I’ve come across a problem that was rather odd. I’m made a for loop that is supposed to remove any string values that have a length of more than 2 characters but it isn’t working. Here’s my loop:
local stringTable = {"a1", "a11", "a2", "a44", "a12"}
for _, stringValue in pairs(stringTable) do
if string.len(stringValue) > 2 then
print(stringValue) --only prints "a11" and "a44"
table.remove(stringTable, table.find(stringTable, table.find(stringTable, stringValue)))
end
end
print(stringTable) --prints "a1", "a11", "a2"
Why might there still be strings longer than a length of 2 characters left in the table and why isnt “a12” being printed in the for loop aswell?
for _, stringValue in pairs(stringTable) do
if #table.pack(table.find(stringTable, stringValue)) > 1 then
table.remove(stringTable, table.find(stringTable, stringValue))
end
if string.len(stringValue) > 2 then
table.remove(stringTable, table.find(stringTable, stringValue))
end
end
It might not answer your question, but you could try something like this instead:
local function addFilteredValue(tbl, result, value)
if not table.find(tbl, value) and string.len(value) <= 2 then
table.insert(result, value)
end
end
local function filterStringTable(tbl)
local result = {}
for i, value in pairs(tbl) do
addFilteredValue(tbl, result, value)
end
return result
end
local input = {"abcdef", "abcd", "abcd", "hello", "world"}
local output = filterStringTable(input)
print(input)
print(output)
It doesn’t work and I’m not sure why.
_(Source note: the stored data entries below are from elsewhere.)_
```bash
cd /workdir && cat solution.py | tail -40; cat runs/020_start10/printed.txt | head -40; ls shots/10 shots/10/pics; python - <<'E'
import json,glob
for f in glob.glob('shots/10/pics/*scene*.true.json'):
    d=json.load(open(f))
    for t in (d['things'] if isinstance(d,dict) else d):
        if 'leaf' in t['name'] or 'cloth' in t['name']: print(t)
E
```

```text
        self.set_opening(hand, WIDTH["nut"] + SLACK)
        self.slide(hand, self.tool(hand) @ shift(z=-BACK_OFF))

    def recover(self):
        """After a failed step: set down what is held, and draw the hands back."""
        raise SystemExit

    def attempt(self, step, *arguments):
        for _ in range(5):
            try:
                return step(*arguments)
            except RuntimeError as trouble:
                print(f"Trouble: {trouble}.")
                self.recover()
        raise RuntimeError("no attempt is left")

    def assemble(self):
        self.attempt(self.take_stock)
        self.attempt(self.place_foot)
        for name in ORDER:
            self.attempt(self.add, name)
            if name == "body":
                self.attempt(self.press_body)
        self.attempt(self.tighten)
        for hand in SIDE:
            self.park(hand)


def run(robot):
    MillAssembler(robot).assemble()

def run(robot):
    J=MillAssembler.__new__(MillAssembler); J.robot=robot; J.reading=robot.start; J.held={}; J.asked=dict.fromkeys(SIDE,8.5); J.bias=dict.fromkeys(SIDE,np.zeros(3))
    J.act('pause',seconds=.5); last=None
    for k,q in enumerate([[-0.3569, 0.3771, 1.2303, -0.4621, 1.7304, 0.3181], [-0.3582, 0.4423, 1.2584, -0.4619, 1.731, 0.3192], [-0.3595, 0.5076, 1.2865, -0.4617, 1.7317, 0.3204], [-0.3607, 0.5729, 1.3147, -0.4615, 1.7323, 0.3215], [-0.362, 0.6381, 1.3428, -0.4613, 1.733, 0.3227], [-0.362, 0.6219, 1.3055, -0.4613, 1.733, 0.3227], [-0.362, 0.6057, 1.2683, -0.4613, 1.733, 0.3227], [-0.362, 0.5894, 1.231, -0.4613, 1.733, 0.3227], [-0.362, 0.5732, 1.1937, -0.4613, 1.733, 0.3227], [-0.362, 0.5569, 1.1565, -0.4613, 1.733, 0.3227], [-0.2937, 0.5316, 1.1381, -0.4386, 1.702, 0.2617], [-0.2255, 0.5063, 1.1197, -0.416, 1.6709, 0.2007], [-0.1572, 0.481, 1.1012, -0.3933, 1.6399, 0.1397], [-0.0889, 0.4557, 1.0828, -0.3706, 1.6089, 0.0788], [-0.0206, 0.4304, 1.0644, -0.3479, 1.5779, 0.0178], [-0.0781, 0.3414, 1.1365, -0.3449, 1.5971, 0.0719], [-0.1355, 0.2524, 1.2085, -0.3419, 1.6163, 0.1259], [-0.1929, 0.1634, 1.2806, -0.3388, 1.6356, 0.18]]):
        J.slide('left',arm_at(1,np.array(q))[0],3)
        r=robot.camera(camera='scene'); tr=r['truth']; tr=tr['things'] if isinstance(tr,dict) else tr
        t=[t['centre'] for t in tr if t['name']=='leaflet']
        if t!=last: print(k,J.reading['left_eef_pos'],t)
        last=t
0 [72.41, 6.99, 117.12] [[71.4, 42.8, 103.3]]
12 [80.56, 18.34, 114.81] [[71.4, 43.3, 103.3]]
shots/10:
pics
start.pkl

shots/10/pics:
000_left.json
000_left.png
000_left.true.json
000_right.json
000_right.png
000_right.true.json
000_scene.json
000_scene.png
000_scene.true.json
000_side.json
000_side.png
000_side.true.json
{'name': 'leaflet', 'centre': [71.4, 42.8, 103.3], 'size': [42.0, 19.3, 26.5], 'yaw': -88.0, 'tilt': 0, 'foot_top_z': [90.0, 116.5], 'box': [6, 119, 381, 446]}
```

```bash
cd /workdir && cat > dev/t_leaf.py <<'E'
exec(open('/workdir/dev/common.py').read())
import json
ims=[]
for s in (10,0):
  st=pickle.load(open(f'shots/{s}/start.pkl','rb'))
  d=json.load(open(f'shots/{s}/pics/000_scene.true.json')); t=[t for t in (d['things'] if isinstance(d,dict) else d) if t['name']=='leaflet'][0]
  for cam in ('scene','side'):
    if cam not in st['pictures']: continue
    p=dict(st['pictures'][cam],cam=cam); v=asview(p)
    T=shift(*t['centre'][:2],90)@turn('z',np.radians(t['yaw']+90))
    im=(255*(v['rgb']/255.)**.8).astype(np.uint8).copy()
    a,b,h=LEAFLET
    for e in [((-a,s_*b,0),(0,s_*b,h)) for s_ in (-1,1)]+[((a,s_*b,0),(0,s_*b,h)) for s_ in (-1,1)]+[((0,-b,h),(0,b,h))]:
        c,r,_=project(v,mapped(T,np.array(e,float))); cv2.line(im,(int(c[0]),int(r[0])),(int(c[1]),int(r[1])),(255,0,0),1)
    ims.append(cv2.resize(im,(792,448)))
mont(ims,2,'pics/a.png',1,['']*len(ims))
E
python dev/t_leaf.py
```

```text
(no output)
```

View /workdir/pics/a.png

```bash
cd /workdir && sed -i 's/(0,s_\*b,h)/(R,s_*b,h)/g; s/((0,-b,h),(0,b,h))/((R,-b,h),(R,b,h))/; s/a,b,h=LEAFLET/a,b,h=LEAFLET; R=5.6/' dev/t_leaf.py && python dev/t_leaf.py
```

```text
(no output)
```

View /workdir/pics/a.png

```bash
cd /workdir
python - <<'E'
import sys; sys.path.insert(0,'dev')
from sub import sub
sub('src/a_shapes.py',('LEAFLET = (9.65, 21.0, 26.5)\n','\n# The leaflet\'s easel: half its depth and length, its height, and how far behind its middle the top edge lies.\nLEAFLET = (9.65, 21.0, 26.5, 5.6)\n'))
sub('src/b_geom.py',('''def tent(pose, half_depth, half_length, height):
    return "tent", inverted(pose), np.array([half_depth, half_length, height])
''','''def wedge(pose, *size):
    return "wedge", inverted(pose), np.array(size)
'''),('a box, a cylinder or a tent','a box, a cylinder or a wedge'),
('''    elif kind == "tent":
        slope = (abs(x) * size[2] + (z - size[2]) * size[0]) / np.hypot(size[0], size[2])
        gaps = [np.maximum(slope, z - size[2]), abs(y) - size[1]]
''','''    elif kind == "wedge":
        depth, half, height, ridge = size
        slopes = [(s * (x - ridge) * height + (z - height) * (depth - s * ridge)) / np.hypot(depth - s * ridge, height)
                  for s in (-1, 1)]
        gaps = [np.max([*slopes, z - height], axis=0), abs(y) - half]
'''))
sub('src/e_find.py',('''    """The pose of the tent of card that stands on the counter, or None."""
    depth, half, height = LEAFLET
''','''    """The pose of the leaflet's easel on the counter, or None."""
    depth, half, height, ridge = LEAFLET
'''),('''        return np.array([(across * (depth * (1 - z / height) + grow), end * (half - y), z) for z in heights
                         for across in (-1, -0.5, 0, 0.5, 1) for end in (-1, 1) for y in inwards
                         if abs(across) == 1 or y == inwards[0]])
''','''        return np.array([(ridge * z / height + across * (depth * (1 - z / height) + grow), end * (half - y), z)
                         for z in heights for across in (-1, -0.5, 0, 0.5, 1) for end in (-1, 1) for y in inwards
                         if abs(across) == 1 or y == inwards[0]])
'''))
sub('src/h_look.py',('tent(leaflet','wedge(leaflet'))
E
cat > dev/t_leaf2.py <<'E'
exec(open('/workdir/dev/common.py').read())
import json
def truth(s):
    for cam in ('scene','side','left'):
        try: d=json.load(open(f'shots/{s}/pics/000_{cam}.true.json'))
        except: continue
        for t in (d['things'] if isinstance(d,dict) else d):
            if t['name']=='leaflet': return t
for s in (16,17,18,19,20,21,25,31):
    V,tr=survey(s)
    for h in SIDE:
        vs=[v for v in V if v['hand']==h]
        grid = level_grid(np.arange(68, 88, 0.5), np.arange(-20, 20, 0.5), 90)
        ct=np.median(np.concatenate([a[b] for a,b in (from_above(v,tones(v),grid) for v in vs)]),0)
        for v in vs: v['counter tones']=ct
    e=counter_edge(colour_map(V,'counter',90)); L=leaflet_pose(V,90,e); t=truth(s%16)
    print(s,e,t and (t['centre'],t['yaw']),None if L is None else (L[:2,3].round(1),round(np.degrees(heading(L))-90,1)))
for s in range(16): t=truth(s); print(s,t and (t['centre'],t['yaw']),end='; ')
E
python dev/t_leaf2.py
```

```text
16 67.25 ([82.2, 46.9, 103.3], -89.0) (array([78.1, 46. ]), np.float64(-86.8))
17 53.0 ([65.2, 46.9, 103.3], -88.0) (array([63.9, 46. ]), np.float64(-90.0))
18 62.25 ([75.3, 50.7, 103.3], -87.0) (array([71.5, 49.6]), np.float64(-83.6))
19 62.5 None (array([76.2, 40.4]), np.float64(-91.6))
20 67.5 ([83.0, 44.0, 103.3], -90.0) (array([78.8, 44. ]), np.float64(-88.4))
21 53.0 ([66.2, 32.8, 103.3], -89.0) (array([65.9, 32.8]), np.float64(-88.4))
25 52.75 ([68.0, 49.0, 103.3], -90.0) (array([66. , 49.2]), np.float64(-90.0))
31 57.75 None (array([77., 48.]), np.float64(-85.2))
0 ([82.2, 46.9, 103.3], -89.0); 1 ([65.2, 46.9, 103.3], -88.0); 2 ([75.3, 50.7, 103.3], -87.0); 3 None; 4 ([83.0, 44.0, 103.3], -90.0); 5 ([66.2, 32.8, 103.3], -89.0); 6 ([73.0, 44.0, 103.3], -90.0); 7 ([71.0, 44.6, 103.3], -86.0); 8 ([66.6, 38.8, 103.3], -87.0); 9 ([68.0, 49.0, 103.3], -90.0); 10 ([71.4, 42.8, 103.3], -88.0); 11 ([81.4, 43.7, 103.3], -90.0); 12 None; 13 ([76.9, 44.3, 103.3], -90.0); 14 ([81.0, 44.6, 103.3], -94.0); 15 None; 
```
I’ve simplified my own code down to just the string.len and here’s what it looks like:
local stringTable = {"a1", "a11", "a2", "a44", "a12"}
for _, stringValue in pairs(stringTable) do
if string.len(stringValue) > 2 then
print(stringValue) --prints only "a11" and "a44"
table.remove(stringTable, table.find(stringTable, table.find(stringTable, stringValue)))
end
end
print(stringTable) --prints "a1", "a11", "a2"
Firstly the if statement itself isn’t working properly because it didn’t print “a12”.
Secondly, despite the loop essentially removing “a11”, it still shows up in the table.
Actually, this is because of the table.remove.
The process goes like this: Check index 1 (a1) => fine Check index 2 (a11) => fine Check index 3 (a2) => fine Check index 4 (a44) => kill - But here, index four is kicked out and “a12” becomes index 4.
Since index 4 was already checked, it does not bother to check the new index 4.
You’d be better off adding the correct values to a separate table instead of table.removeing the bad ones.